Figure 2. Identification of an Mtb In Vivo Signature in Mice.

(A) Principal-component analysis (PCA) of the Mtb transcriptome from three different environmental conditions: in vivo, cell culture (BMDM), and broth (7H9-OADC).

(B) Heatmap showing relative expression levels for the “in vivo signature,” a set of 180 genes upregulated only during growth in lung macrophages.

(C) Functional characterization of the in vivo gene signature shows how many of the genes belong to the “conserved hypothetical” class with undefined function.

(D) Protein-protein network analysis of the “in vivo signature” reveals a cluster of genes involved in cholesterol degradation (Kstr2), response to nitrosative and oxidative stresses (ergothioneine), and nitrogen assimilation and export machinery (Esx-5). Only high-confidence (>0.7) interactions were used to build the network.

(E) Heatmap showing relative expression levels for the genes in the cholesterol degradation pathway Kstr2.

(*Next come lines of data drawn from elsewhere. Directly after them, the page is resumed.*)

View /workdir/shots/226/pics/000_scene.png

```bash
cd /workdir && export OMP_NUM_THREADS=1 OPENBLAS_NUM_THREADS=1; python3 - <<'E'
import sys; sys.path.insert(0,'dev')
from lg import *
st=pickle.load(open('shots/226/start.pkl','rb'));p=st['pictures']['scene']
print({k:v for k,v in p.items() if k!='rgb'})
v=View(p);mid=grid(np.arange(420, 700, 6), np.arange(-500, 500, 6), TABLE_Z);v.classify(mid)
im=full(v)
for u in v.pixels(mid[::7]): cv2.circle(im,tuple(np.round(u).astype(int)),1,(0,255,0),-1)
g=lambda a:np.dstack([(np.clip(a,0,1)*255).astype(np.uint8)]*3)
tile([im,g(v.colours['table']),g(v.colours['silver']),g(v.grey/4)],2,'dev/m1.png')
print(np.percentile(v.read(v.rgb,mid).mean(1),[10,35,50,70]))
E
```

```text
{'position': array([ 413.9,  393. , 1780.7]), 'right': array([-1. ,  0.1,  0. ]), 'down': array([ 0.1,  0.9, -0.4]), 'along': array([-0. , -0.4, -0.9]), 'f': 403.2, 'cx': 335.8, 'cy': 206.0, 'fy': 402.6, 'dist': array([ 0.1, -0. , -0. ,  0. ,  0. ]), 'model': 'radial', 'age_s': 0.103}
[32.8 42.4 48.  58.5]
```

(F) Boxplot of the main genes related to the MMP (MutA, MutB) and MCC (PrpC, PrpD) pathways. The transcriptional profile of Mtb from in vivo samples shows upregulation of the genes related to the MMP pathway but not of those involved in the recycling of the propionyl-CoA pool through the MCC.

(G and H) Heatmaps showing relative expression levels for genes in the inorganic nitrogen (G) and ESX-5 (H) pathways in Mtb.

(I) Violin plots showing expression levels (in log-normalized counts) of genes involved in the ergothioneine biosynthesis pathway.

Where appropriate, for all plots the statistical significance is shown on the picture (*adjusted p value [p-adj.] < 0.05, **p-adj. < 0.01, ***p-adj. < 0.001, and ****p-adj. < 0.0001). q values for comparisons among the groups were calculated using the Wald test as implemented in the DESeq2 pipeline.